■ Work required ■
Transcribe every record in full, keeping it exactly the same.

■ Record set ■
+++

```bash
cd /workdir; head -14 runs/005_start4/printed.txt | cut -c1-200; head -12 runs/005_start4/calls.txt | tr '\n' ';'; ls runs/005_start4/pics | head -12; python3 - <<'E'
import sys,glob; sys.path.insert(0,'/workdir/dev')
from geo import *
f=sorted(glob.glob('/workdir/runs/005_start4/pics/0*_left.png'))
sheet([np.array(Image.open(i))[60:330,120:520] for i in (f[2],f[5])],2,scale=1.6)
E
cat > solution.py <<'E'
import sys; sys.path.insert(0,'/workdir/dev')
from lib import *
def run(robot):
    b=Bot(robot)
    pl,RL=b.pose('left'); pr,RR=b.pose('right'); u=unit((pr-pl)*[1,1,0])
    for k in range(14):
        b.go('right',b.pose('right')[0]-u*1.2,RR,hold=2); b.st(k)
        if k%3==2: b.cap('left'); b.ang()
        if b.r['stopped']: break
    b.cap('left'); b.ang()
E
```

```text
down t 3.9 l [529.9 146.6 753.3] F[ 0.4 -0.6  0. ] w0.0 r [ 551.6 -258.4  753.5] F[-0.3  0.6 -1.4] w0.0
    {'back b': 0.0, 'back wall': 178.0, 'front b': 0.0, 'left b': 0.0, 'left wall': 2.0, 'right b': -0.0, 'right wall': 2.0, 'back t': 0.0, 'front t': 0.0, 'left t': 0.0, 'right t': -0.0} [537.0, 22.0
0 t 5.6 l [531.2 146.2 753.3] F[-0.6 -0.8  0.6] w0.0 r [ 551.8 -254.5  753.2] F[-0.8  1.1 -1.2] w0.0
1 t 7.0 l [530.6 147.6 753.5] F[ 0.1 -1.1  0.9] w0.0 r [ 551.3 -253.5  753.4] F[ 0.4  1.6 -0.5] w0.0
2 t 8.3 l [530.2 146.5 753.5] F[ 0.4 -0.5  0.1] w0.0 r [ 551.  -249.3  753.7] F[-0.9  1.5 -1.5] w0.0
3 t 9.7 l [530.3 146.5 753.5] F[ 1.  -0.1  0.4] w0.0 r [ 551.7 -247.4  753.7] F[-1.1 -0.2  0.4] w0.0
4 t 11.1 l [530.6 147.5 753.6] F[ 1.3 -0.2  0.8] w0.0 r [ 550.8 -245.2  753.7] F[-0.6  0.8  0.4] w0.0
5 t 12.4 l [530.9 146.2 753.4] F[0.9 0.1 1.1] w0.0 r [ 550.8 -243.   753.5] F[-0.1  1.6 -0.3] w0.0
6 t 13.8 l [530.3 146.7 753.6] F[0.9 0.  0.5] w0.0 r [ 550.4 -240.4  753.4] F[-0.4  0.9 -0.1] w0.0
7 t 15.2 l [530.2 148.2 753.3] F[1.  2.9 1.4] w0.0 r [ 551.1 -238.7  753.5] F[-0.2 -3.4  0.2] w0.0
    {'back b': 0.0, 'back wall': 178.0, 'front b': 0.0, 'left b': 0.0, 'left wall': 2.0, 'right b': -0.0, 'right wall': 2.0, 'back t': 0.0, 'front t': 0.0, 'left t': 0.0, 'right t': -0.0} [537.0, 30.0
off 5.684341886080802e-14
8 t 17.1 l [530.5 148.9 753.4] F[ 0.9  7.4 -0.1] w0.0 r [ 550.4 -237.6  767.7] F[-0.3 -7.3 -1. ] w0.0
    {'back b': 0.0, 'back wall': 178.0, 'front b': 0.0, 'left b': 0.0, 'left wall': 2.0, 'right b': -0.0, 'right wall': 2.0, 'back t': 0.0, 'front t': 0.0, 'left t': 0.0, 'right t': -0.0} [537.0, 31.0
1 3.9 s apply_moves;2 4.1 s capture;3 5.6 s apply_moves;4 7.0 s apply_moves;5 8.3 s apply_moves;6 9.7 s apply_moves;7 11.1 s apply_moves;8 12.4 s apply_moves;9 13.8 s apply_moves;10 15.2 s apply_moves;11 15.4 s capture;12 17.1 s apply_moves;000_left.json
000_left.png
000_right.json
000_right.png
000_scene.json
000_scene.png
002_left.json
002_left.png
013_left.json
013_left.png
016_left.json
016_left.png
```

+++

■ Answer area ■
```bash
cd /workdir; head -14 runs/005_start4/printed.txt | cut -c1-200; head -12 runs/005_start4/calls.txt | tr '\n' ';'; ls runs/005_start4/pics | head -12; python3 - <<'E'
import sys,glob; sys.path.insert(0,'/workdir/dev')
from geo import *
f=sorted(glob.glob('/workdir/runs/005_start4/pics/0*_left.png'))
sheet([np.array(Image.open(i))[60:330,120:520] for i in (f[2],f[5])],2,scale=1.6)
E
cat > solution.py <<'E'
import sys; sys.path.insert(0,'/workdir/dev')
from lib import *
def run(robot):
    b=Bot(robot)
    pl,RL=b.pose('left'); pr,RR=b.pose('right'); u=unit((pr-pl)*[1,1,0])
    for k in range(14):
        b.go('right',b.pose('right')[0]-u*1.2,RR,hold=2); b.st(k)
        if k%3==2: b.cap('left'); b.ang()
        if b.r['stopped']: break
    b.cap('left'); b.ang()
E
```

```text
down t 3.9 l [529.9 146.6 753.3] F[ 0.4 -0.6  0. ] w0.0 r [ 551.6 -258.4  753.5] F[-0.3  0.6 -1.4] w0.0
    {'back b': 0.0, 'back wall': 178.0, 'front b': 0.0, 'left b': 0.0, 'left wall': 2.0, 'right b': -0.0, 'right wall': 2.0, 'back t': 0.0, 'front t': 0.0, 'left t': 0.0, 'right t': -0.0} [537.0, 22.0
0 t 5.6 l [531.2 146.2 753.3] F[-0.6 -0.8  0.6] w0.0 r [ 551.8 -254.5  753.2] F[-0.8  1.1 -1.2] w0.0
1 t 7.0 l [530.6 147.6 753.5] F[ 0.1 -1.1  0.9] w0.0 r [ 551.3 -253.5  753.4] F[ 0.4  1.6 -0.5] w0.0
2 t 8.3 l [530.2 146.5 753.5] F[ 0.4 -0.5  0.1] w0.0 r [ 551.  -249.3  753.7] F[-0.9  1.5 -1.5] w0.0
3 t 9.7 l [530.3 146.5 753.5] F[ 1.  -0.1  0.4] w0.0 r [ 551.7 -247.4  753.7] F[-1.1 -0.2  0.4] w0.0
4 t 11.1 l [530.6 147.5 753.6] F[ 1.3 -0.2  0.8] w0.0 r [ 550.8 -245.2  753.7] F[-0.6  0.8  0.4] w0.0
5 t 12.4 l [530.9 146.2 753.4] F[0.9 0.1 1.1] w0.0 r [ 550.8 -243.   753.5] F[-0.1  1.6 -0.3] w0.0
6 t 13.8 l [530.3 146.7 753.6] F[0.9 0.  0.5] w0.0 r [ 550.4 -240.4  753.4] F[-0.4  0.9 -0.1] w0.0
7 t 15.2 l [530.2 148.2 753.3] F[1.  2.9 1.4] w0.0 r [ 551.1 -238.7  753.5] F[-0.2 -3.4  0.2] w0.0
    {'back b': 0.0, 'back wall': 178.0, 'front b': 0.0, 'left b': 0.0, 'left wall': 2.0, 'right b': -0.0, 'right wall': 2.0, 'back t': 0.0, 'front t': 0.0, 'left t': 0.0, 'right t': -0.0} [537.0, 30.0
off 5.684341886080802e-14
8 t 17.1 l [530.5 148.9 753.4] F[ 0.9  7.4 -0.1] w0.0 r [ 550.4 -237.6  767.7] F[-0.3 -7.3 -1. ] w0.0
    {'back b': 0.0, 'back wall': 178.0, 'front b': 0.0, 'left b': 0.0, 'left wall': 2.0, 'right b': -0.0, 'right wall': 2.0, 'back t': 0.0, 'front t': 0.0, 'left t': 0.0, 'right t': -0.0} [537.0, 31.0
1 3.9 s apply_moves;2 4.1 s capture;3 5.6 s apply_moves;4 7.0 s apply_moves;5 8.3 s apply_moves;6 9.7 s apply_moves;7 11.1 s apply_moves;8 12.4 s apply_moves;9 13.8 s apply_moves;10 15.2 s apply_moves;11 15.4 s capture;12 17.1 s apply_moves;000_left.json
000_left.png
000_right.json
000_right.png
000_scene.json
000_scene.png
002_left.json
002_left.png
013_left.json
013_left.png
016_left.json
016_left.png
```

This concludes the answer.